No true heroes are born from lies.


**Spoilers**

You may remember the first Wonder Woman ending with Diana Prince (Gal Gadot) flying after her full powers were finally realized during a climactic battle with Ares, the God of War. If so, you’re wrong. You’re so wrong that director Patty Jenkins and co-writers Geoff Johns and Dave Callaham decided to give you a two-and-a-half hour sequel wherein she does learn (“you just need to be one with the air”) so there can be no confusion whatsoever in the future. I kid you not. Keep your time, wait for the inevitable trilogy capper, and hope it possesses some substance because Diana’s flight is the sole takeaway from Wonder Woman 1984. That’s it. Well, she also learns to stop pining for the past too. Pun intended. Sorry.
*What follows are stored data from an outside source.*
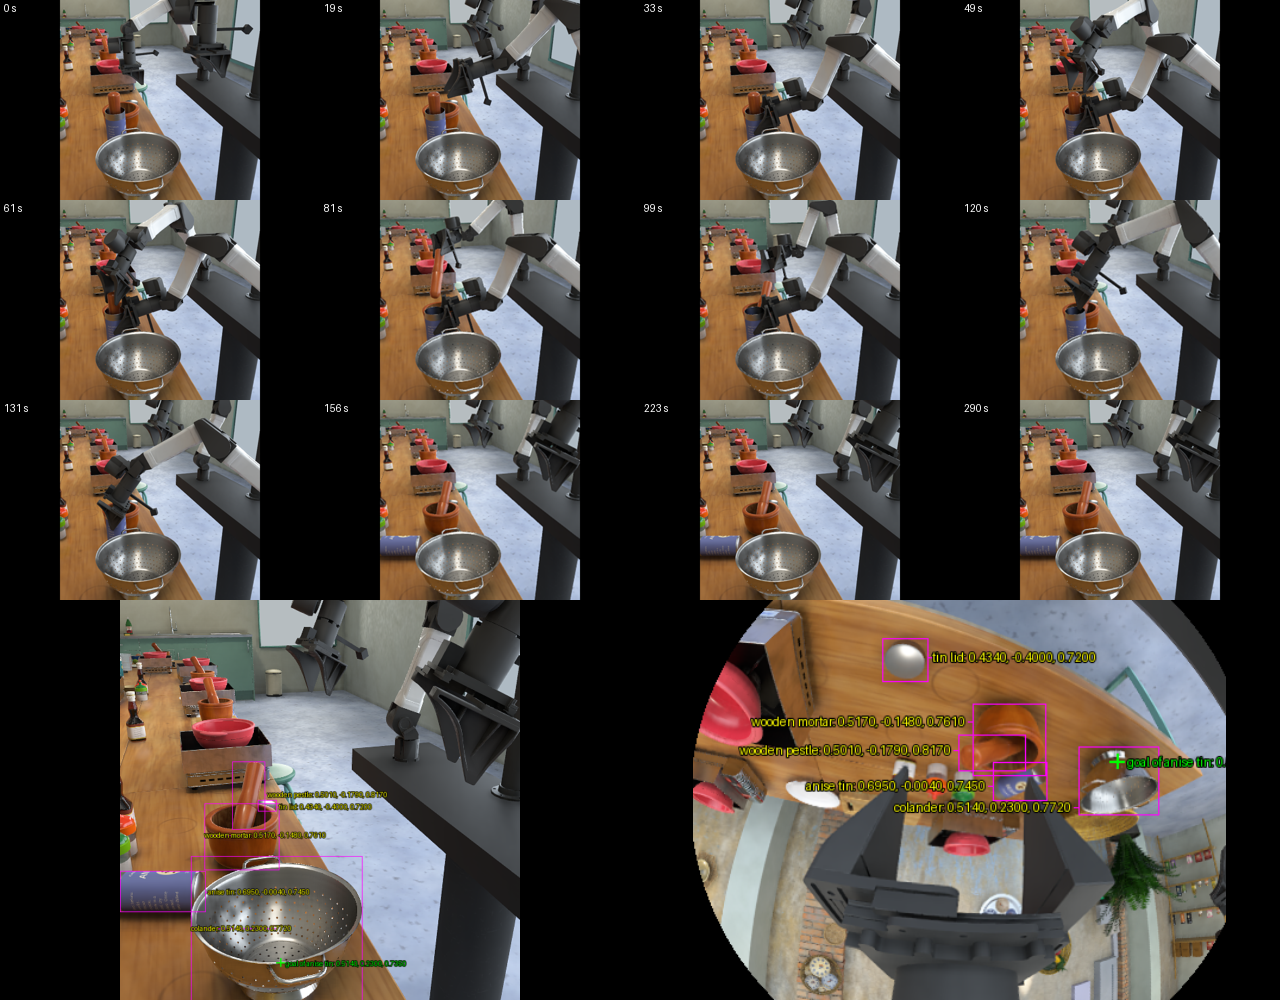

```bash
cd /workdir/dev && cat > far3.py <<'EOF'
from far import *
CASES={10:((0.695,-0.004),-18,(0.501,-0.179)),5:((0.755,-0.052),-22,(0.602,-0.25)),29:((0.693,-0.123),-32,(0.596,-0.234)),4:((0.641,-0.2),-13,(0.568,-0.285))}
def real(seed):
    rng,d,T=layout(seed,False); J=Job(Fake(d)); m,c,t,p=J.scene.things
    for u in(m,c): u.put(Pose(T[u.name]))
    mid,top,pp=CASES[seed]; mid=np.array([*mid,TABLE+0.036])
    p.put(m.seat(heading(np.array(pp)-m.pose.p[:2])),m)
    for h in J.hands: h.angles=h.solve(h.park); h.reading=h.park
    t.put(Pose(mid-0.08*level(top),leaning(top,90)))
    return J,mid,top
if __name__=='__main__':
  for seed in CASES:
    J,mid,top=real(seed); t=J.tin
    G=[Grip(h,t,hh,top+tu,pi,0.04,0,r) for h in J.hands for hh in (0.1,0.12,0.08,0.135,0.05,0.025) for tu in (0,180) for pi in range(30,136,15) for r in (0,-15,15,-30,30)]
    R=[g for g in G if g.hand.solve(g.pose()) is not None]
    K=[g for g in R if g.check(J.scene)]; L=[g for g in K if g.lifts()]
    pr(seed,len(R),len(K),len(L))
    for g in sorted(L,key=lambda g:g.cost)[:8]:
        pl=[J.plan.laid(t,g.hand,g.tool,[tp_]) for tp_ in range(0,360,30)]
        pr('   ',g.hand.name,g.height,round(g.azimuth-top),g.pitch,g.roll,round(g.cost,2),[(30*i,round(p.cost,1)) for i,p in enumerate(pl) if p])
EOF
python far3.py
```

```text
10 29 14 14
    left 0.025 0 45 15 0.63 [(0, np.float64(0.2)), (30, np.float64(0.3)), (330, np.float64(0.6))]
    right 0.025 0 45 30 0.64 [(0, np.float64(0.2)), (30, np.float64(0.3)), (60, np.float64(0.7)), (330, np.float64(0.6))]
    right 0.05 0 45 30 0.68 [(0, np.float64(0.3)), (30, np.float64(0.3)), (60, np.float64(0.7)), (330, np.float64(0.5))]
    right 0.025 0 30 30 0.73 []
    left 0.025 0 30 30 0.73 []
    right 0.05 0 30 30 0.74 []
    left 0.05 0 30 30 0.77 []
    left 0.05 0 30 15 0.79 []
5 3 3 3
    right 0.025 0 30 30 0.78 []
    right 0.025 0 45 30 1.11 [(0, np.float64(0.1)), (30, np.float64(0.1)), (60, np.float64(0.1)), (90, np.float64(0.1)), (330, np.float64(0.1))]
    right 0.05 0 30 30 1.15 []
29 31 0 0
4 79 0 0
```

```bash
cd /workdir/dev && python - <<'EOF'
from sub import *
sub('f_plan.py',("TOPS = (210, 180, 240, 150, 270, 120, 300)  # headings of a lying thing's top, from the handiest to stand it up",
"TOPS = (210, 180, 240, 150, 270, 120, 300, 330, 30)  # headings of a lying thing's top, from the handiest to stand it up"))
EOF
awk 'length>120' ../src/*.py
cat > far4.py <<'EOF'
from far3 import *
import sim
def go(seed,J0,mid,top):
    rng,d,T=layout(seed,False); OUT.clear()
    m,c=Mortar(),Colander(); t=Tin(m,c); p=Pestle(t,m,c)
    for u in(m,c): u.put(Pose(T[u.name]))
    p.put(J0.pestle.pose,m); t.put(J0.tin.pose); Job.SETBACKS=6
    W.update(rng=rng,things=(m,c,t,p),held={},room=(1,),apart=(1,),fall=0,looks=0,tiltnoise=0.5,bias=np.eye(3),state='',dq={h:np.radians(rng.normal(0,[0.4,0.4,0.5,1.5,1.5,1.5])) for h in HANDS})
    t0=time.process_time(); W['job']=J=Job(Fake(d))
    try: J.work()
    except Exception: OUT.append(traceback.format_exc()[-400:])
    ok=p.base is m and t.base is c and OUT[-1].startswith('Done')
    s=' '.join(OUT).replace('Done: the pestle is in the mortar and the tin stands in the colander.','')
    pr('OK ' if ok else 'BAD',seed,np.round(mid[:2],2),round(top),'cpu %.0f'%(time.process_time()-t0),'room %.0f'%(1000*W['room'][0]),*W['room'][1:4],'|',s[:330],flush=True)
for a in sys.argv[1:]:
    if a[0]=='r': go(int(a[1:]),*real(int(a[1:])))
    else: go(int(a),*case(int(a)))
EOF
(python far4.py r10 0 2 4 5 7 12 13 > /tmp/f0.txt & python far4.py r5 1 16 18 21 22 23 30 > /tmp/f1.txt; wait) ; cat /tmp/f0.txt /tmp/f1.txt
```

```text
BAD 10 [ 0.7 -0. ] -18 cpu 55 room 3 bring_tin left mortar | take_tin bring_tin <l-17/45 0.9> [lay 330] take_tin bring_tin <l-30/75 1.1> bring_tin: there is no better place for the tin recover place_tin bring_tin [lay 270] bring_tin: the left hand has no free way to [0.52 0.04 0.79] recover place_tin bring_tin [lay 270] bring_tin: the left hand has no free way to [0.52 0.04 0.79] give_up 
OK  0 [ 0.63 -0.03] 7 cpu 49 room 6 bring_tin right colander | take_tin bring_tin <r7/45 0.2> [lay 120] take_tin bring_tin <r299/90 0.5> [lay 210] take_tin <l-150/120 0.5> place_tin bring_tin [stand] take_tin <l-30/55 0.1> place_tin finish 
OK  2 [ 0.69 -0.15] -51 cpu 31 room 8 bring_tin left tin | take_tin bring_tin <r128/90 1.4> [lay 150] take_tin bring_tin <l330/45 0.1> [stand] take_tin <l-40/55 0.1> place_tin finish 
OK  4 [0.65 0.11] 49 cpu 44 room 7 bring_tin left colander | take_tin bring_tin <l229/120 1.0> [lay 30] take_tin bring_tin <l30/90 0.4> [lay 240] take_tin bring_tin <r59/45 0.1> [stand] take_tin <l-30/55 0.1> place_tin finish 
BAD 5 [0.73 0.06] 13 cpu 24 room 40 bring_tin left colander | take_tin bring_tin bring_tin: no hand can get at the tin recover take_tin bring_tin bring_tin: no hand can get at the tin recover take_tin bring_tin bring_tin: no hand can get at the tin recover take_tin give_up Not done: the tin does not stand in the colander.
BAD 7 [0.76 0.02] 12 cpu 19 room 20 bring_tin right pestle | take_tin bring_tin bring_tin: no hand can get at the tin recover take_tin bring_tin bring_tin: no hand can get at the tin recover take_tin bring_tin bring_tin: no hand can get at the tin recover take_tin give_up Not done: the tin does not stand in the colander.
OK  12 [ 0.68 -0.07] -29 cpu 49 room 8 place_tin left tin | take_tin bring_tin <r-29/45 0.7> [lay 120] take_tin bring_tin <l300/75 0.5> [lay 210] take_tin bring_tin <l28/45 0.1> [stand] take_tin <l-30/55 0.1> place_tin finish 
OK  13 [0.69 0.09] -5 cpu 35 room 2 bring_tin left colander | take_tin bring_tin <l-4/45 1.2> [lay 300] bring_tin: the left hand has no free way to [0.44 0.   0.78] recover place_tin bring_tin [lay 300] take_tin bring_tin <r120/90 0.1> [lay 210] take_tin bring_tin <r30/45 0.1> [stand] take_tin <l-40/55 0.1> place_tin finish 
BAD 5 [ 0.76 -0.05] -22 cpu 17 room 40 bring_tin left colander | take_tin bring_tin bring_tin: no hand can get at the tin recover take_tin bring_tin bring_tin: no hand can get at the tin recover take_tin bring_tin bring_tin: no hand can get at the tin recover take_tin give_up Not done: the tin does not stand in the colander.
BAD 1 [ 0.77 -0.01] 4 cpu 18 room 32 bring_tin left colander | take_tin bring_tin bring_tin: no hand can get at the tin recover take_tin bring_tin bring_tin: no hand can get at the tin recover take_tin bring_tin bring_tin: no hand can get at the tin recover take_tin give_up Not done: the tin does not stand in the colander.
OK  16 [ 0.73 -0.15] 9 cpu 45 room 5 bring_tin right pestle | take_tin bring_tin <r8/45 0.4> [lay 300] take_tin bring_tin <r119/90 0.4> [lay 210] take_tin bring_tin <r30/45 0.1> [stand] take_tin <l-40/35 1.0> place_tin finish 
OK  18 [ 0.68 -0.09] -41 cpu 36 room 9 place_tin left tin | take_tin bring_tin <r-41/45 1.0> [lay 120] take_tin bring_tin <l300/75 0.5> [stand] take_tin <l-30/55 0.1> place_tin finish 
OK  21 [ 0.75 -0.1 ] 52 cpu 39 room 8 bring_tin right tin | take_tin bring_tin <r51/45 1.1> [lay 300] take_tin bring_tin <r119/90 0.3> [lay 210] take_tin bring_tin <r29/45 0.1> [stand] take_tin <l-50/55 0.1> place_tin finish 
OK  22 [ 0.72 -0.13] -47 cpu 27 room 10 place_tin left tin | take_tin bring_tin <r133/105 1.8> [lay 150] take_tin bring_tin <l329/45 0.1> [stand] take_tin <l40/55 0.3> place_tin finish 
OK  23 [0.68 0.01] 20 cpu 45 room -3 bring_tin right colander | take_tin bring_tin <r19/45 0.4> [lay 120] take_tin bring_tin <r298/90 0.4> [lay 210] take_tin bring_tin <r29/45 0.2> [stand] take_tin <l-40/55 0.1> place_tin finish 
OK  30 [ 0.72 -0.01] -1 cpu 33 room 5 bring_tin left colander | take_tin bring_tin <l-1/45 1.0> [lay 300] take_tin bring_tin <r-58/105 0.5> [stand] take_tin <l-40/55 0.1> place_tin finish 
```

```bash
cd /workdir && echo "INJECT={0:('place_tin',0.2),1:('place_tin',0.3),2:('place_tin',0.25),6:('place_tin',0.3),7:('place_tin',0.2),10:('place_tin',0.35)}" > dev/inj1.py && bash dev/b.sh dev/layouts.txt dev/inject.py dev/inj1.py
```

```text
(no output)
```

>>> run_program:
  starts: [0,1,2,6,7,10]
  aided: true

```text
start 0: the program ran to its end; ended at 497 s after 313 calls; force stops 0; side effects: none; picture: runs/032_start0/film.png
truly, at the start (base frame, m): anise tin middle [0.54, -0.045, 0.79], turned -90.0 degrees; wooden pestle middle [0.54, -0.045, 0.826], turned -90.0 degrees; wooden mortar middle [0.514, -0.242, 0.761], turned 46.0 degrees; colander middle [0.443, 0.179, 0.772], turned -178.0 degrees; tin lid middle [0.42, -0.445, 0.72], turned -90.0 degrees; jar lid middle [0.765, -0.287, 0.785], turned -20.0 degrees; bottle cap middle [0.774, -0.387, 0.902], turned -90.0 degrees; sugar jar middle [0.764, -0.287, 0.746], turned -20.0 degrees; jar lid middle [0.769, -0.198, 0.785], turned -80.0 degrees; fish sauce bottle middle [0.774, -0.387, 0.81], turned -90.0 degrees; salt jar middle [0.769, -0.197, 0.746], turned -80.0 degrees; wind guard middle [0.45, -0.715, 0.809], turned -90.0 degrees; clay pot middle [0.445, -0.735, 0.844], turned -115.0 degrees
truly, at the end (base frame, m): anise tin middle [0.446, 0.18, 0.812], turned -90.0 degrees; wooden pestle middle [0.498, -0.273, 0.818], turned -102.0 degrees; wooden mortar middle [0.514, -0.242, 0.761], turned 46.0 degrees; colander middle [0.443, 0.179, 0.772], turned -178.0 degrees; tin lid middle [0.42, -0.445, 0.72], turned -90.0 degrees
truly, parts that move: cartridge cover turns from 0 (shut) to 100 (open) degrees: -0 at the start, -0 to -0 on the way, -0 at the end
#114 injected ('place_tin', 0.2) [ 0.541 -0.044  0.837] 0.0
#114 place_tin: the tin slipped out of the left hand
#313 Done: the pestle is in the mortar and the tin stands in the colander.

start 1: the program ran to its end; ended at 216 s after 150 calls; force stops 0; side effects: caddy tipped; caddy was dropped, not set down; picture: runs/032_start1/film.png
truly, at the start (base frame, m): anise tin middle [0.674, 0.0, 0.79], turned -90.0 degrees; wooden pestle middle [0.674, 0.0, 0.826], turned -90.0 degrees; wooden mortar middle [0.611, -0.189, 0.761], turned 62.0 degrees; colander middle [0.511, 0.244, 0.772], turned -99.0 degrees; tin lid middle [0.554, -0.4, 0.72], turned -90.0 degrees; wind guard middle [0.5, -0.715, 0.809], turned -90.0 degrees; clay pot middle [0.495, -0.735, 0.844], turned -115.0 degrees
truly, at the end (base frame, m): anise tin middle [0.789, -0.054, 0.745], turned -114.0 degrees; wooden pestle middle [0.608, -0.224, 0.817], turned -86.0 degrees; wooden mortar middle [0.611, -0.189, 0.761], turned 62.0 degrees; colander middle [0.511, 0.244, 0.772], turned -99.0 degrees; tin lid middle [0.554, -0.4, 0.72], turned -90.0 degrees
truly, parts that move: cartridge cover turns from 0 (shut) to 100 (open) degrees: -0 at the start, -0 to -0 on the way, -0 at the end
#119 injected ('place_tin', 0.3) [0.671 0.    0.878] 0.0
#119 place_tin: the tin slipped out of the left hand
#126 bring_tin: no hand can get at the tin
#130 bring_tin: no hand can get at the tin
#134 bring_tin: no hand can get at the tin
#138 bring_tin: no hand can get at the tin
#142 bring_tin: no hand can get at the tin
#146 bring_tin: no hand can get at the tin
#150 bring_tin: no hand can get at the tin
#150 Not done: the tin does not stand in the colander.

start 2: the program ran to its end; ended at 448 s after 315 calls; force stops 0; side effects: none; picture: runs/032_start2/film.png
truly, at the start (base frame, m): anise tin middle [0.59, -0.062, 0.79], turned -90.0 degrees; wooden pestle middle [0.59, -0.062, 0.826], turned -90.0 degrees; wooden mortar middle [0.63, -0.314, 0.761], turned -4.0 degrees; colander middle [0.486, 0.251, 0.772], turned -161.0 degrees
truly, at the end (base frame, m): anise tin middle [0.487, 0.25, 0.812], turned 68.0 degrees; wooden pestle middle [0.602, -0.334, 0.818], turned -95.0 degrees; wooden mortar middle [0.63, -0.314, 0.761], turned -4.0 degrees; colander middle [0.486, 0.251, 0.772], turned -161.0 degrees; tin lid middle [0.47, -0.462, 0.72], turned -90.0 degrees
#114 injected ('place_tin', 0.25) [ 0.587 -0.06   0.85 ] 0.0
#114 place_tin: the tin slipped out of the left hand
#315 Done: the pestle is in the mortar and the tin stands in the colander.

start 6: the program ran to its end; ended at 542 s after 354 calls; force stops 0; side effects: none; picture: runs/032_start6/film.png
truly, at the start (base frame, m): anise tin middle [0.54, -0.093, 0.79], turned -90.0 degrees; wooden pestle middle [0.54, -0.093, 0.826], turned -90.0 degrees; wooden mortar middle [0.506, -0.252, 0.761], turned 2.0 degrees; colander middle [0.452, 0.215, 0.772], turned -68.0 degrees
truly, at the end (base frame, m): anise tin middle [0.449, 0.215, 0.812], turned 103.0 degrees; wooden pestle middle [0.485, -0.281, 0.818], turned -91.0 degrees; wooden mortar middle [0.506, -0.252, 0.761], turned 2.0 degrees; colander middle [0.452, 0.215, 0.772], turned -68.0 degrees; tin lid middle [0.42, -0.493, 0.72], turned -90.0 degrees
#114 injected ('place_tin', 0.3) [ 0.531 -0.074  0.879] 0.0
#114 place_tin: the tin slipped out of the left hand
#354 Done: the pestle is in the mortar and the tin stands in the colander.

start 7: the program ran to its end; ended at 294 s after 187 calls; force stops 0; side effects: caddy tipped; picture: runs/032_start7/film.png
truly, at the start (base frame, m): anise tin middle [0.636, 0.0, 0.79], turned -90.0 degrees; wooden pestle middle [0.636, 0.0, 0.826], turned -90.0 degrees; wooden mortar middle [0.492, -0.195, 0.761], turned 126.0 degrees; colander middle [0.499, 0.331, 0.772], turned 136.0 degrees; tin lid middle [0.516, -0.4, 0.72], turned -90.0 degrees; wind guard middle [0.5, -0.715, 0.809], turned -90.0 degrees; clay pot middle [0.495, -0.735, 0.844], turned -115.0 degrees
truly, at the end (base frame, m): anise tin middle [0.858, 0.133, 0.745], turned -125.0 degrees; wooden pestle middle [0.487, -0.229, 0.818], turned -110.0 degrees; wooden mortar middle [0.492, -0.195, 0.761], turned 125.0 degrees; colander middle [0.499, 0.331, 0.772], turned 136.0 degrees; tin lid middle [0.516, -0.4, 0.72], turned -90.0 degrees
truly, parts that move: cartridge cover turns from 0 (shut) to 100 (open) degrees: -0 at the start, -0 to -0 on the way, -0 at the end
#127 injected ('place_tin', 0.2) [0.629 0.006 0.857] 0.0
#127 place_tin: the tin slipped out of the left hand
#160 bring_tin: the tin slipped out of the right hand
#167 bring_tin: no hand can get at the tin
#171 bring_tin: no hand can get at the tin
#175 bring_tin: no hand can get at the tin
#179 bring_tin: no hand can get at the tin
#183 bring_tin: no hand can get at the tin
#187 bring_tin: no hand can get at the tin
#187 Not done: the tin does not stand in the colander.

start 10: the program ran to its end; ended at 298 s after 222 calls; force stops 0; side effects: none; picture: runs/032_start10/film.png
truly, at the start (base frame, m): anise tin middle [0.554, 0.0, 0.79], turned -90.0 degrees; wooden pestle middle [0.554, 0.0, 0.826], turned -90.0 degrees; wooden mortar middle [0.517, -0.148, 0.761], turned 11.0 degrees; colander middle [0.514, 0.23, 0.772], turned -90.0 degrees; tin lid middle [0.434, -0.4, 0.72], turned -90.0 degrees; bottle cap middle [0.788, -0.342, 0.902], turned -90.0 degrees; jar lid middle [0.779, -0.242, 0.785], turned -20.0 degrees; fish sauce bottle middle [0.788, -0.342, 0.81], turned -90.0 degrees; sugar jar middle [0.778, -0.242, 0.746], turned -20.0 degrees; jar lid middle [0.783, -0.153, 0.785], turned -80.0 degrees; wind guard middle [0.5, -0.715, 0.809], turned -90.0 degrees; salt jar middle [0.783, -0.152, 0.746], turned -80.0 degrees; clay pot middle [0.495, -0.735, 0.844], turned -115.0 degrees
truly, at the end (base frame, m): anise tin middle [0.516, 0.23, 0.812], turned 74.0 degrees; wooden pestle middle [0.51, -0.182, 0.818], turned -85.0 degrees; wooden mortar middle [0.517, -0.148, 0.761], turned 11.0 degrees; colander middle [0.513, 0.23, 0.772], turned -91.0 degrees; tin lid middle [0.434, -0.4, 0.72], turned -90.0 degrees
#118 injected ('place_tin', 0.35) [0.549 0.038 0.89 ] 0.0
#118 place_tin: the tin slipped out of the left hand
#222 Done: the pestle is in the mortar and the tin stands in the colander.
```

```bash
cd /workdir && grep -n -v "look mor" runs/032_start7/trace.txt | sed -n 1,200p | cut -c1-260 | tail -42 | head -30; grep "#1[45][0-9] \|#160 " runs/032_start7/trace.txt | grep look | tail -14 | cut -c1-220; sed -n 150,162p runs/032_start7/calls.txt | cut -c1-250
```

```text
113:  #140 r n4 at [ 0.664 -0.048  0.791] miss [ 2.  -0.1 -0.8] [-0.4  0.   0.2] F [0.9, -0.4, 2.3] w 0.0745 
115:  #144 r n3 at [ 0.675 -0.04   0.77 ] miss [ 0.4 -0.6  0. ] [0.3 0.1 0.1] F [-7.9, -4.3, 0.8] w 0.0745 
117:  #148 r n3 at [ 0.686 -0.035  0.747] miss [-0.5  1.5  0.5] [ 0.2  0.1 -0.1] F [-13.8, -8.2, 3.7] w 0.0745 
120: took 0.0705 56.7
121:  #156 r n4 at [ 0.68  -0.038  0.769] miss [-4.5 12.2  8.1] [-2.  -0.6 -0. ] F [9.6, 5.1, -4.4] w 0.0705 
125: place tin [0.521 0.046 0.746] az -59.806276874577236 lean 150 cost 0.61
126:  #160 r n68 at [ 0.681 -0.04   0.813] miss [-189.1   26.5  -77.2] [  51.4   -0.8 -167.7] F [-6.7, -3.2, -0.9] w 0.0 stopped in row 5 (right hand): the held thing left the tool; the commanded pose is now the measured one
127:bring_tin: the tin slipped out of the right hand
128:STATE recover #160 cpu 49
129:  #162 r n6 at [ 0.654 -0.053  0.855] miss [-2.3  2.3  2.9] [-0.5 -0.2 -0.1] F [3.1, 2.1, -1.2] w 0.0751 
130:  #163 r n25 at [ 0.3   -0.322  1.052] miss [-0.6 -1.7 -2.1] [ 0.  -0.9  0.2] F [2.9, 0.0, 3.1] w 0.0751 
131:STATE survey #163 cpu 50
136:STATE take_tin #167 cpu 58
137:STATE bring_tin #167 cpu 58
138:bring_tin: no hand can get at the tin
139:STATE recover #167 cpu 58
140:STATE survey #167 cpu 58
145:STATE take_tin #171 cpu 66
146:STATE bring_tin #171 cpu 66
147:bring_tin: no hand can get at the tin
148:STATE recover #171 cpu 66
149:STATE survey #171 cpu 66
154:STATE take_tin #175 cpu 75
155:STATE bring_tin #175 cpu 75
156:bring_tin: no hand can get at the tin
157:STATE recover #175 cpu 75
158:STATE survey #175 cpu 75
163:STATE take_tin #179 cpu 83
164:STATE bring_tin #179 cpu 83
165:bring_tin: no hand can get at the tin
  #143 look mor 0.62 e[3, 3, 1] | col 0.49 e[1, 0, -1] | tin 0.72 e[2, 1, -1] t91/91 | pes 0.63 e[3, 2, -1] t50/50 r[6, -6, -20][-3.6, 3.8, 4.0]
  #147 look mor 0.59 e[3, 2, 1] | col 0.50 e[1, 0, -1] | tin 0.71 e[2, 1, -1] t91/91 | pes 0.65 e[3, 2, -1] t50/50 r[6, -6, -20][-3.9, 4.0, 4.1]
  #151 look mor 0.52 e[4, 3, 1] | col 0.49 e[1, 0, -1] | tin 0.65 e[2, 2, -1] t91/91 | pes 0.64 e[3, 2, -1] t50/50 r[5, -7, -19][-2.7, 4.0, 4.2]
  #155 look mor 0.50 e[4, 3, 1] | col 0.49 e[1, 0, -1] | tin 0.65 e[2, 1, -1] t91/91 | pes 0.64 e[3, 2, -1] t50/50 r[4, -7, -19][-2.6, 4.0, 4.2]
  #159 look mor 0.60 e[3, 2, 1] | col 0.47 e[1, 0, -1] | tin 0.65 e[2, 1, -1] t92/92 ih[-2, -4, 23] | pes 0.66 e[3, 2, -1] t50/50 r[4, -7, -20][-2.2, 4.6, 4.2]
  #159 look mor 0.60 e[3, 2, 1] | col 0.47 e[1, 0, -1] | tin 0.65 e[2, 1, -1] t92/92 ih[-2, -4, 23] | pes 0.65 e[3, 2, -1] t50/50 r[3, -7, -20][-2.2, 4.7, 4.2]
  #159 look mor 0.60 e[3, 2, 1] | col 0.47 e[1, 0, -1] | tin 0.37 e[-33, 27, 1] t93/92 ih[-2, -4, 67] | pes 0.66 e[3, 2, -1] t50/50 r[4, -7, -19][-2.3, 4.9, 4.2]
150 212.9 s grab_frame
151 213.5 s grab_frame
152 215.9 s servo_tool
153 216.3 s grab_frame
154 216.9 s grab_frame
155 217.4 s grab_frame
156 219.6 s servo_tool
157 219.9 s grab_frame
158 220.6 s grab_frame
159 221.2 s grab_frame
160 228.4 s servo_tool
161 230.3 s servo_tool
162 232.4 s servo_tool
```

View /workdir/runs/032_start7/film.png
I will say this: Jenkins and company let us know from the start that they have no idea what they’re trying to say. So when the answer turns out to be nothing, we aren’t surprised. We might actually be impressed they secured a budget this big to do so little of consequence. I’m not talking about the opening scene in Themyscira, though. That one is okay. It’s a bit stilted and generic, but we get the lesson that cheating to win taints one’s integrity to the point where anything good that results comes at a cost with a much greater price. The one in question is instead the second scene at a shopping mall where four criminals attempt to rob a jewelry store’s hidden black market antiquities room.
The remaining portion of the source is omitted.